Thirteen years after the publication of “Fall Guy” Claire McNabb has come out with a final chapter in the story of Inspector Carol Ashton. Ably assisted by one of our most well-respected writers, editors and publishers, Katherine V Forrest, who edited many of the Carol Ashton series, this story slides seamlessly into place and brought back so many memories.
Carol has been promoted to Chief Inspector, Mark to inspector and Ann to Sergeant. Further into a political world than she would like, with a Police Chief she despises, Carol and the team are handed two suspicious deaths. A wealthy socialite and matriarch, Greta Denby already dying of cancer, whose autopsy showed a drug overdose, and Inspector Rooke, a friendly rival throughout her career, whose car went over the cliff on a hairpin bend. Was Denby’s death assisted suicide or murder, was Rooke’s an accident or something more damaging to the Sydney police force?

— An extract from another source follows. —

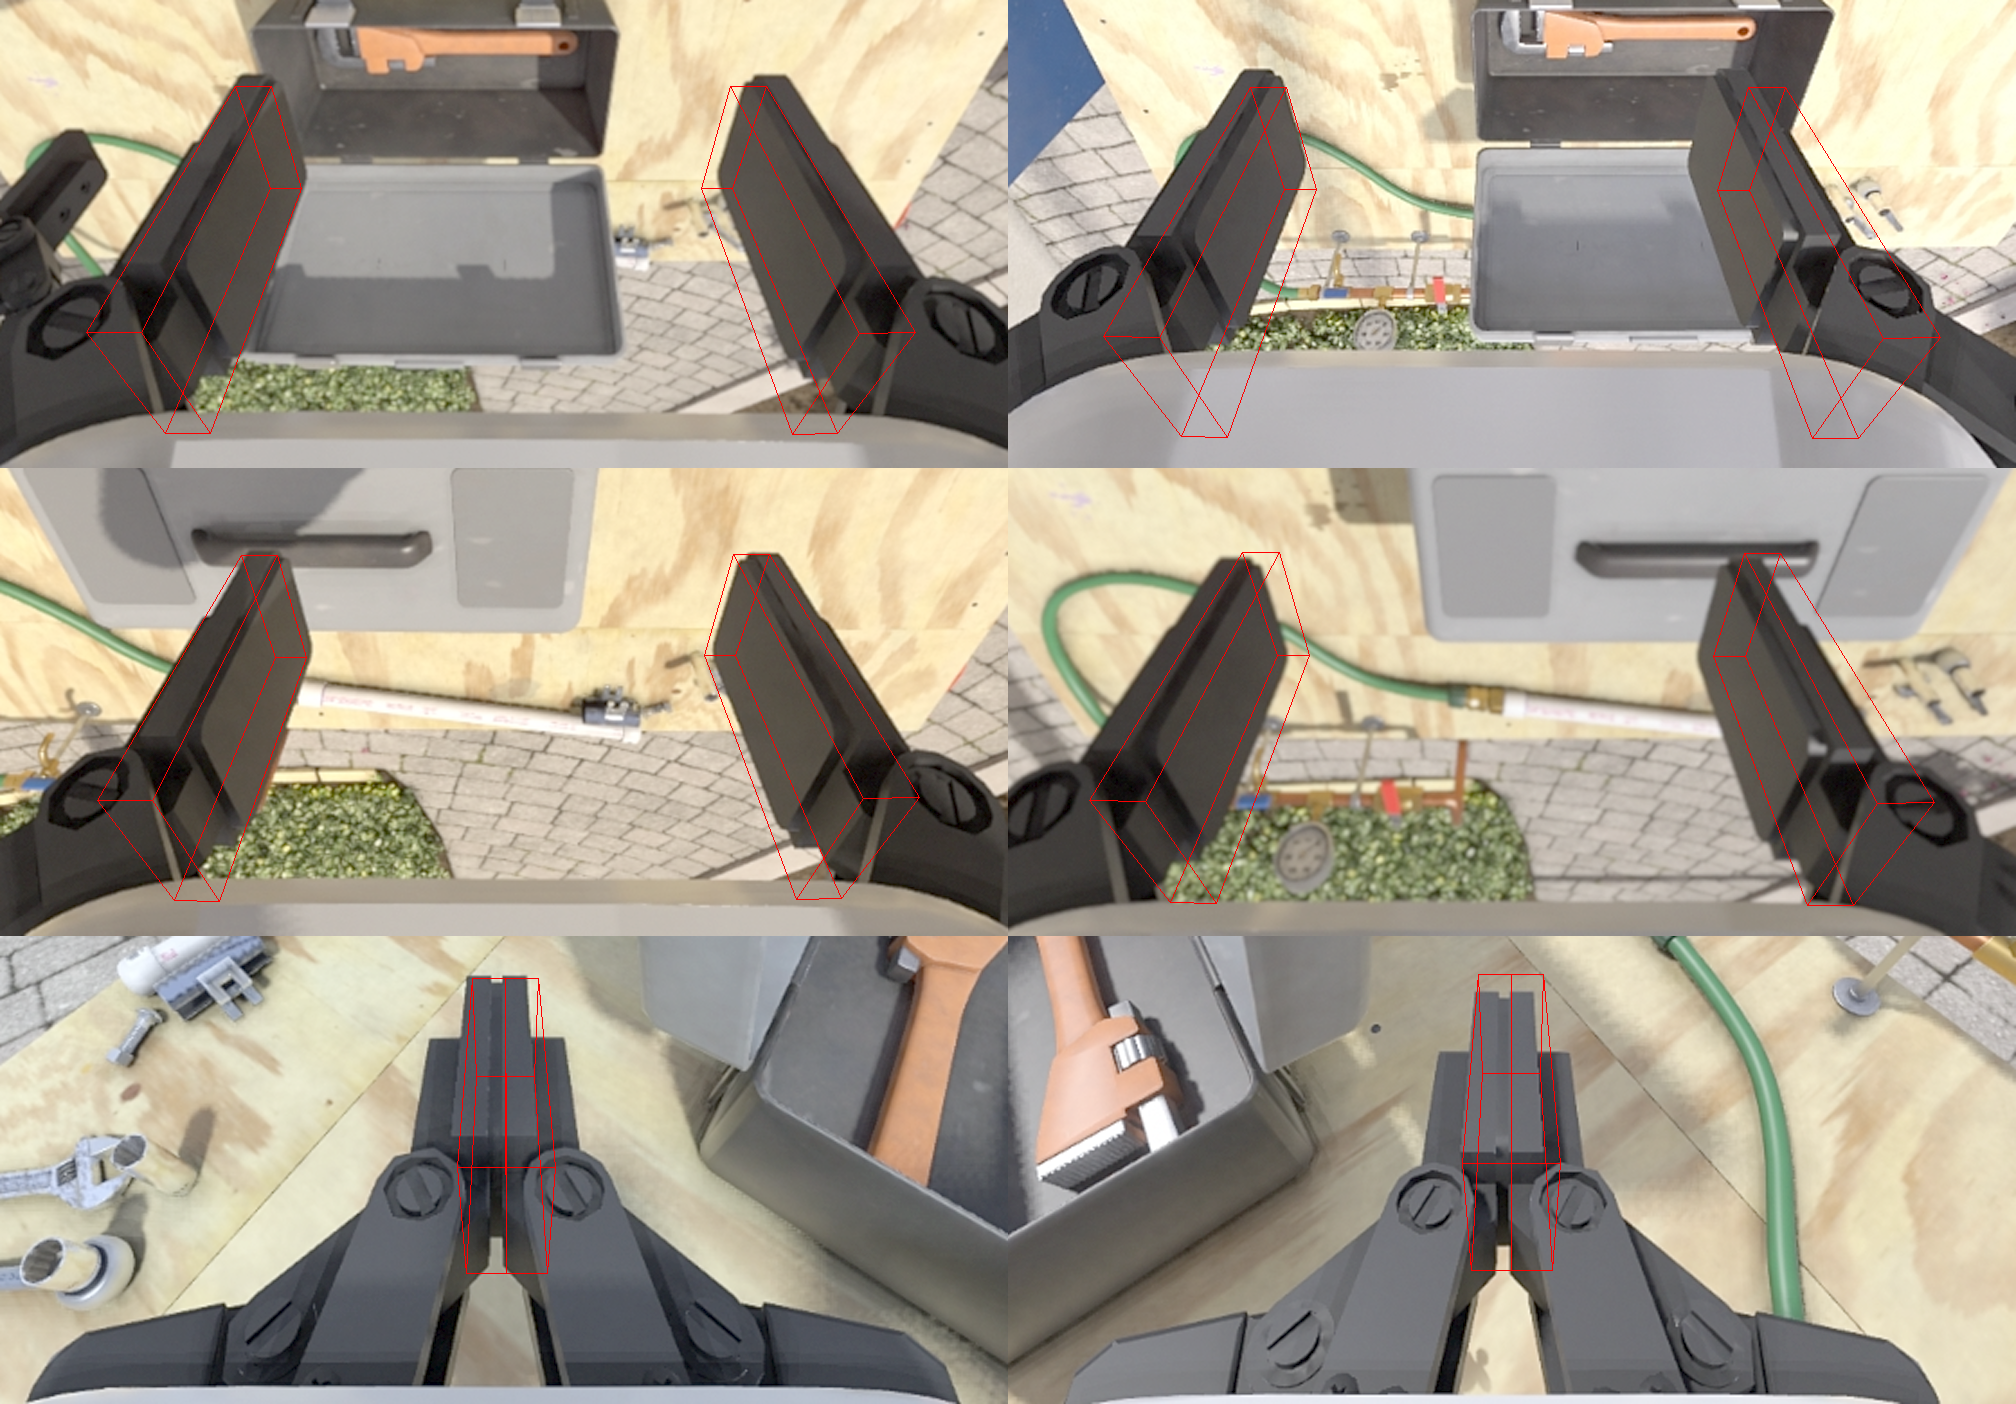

As usual the crime drama is excellent, well thought through and plotted, complex enough to keep the attention and like a good Agatha Christy, literally anyone could have done it, although we didn’t meet a butler. What makes it more emotionally complicated are the triggers for Carol, who carries enormous guilt about her mother’s death under similar circumstances. When a religious fanatic tries to accuse her of murder she must face up to the past, and recognise that her career is on the line.
At the same time Carol and Sibyl are dancing around their perennial ‘will they won’t they’ question. I have to admit I am going to have to re-read the whole series (lucky me) to remember when they weren’t at odds. As usual Carol’s dedication to her career is a fundamental issue, but Sybil’s PTSD is also a major stumbling block. Aunt Sarah is her customary wonderful self, dying butterfly and all, while Madeline Shipley plays her usual stirring role as both a talk show host and an ex.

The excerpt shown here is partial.